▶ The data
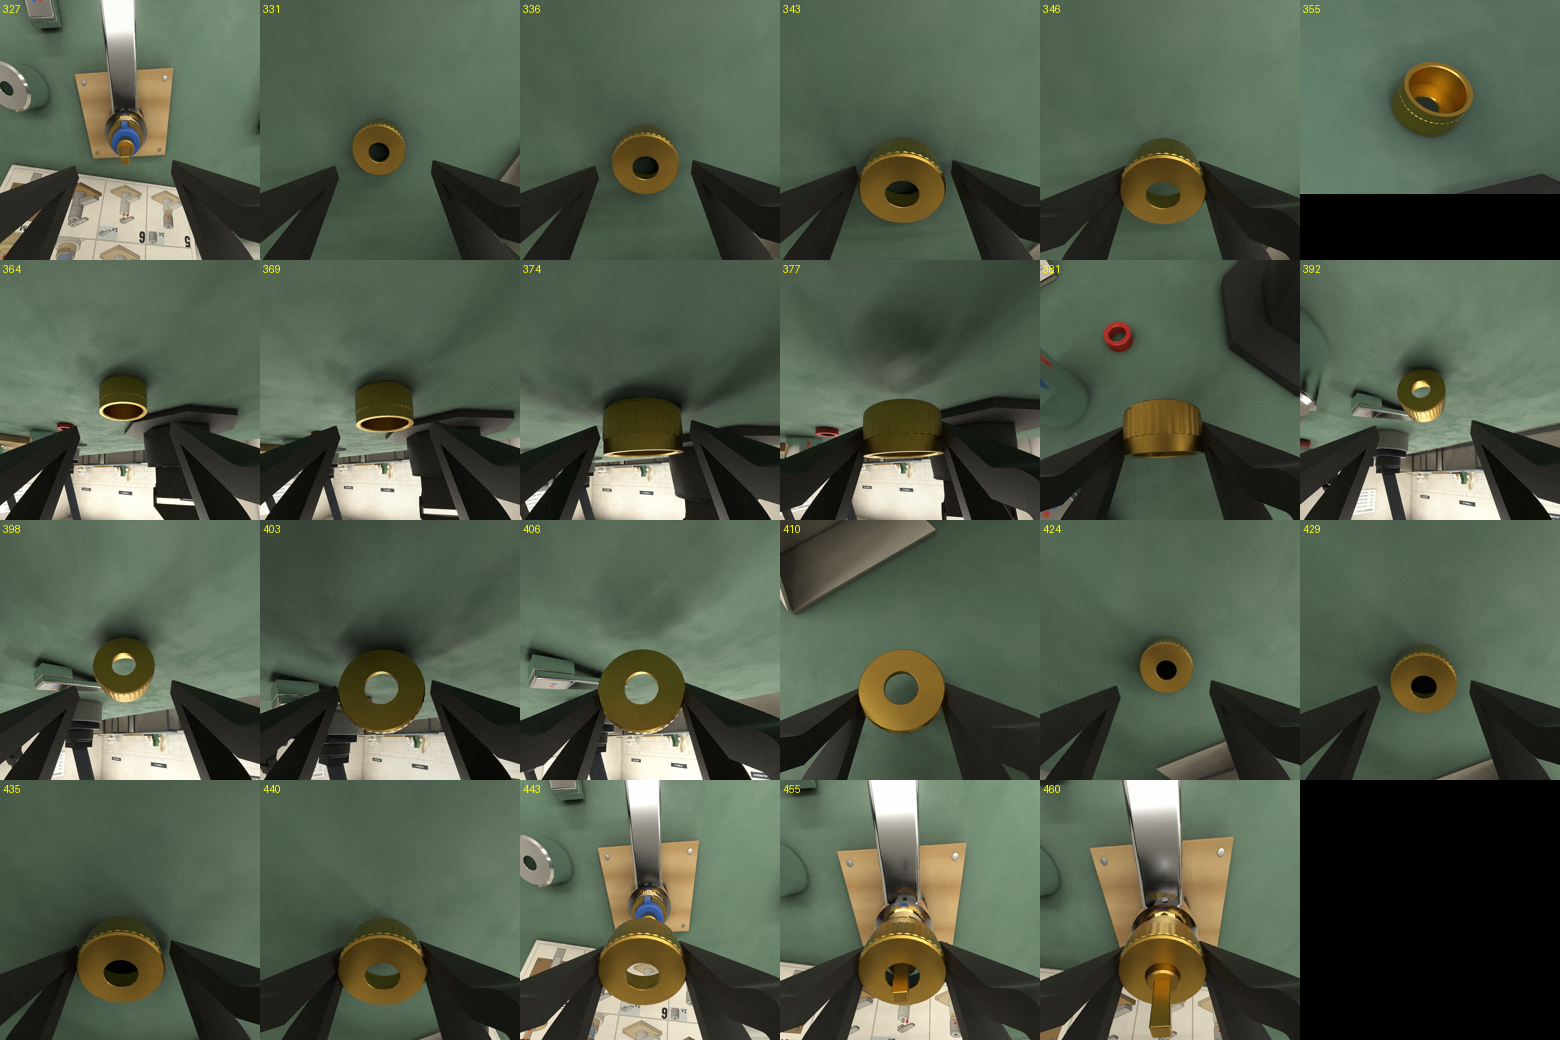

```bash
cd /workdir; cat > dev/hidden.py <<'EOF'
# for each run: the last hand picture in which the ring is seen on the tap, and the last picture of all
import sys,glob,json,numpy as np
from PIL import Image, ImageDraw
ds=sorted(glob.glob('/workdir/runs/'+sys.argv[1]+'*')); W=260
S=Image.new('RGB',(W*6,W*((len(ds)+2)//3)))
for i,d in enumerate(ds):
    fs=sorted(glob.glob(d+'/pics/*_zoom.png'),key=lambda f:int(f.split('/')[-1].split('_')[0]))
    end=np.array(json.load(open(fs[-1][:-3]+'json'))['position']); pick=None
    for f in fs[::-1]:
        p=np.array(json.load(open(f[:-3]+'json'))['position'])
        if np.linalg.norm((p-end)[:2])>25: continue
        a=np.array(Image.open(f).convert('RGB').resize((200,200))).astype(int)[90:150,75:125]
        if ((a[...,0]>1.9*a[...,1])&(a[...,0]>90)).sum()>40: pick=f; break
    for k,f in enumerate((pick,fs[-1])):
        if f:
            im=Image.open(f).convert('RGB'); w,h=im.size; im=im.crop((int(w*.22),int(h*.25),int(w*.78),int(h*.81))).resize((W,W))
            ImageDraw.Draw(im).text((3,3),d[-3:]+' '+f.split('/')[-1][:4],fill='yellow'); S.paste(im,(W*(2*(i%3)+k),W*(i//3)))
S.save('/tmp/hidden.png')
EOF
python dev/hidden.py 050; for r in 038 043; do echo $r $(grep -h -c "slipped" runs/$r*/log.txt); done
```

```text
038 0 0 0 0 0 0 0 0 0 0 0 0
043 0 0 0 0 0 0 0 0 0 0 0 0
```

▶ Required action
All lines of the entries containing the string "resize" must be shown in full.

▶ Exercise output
        a=np.array(Image.open(f).convert('RGB').resize((200,200))).astype(int)[90:150,75:125]
            im=Image.open(f).convert('RGB'); w,h=im.size; im=im.crop((int(w*.22),int(h*.25),int(w*.78),int(h*.81))).resize((W,W))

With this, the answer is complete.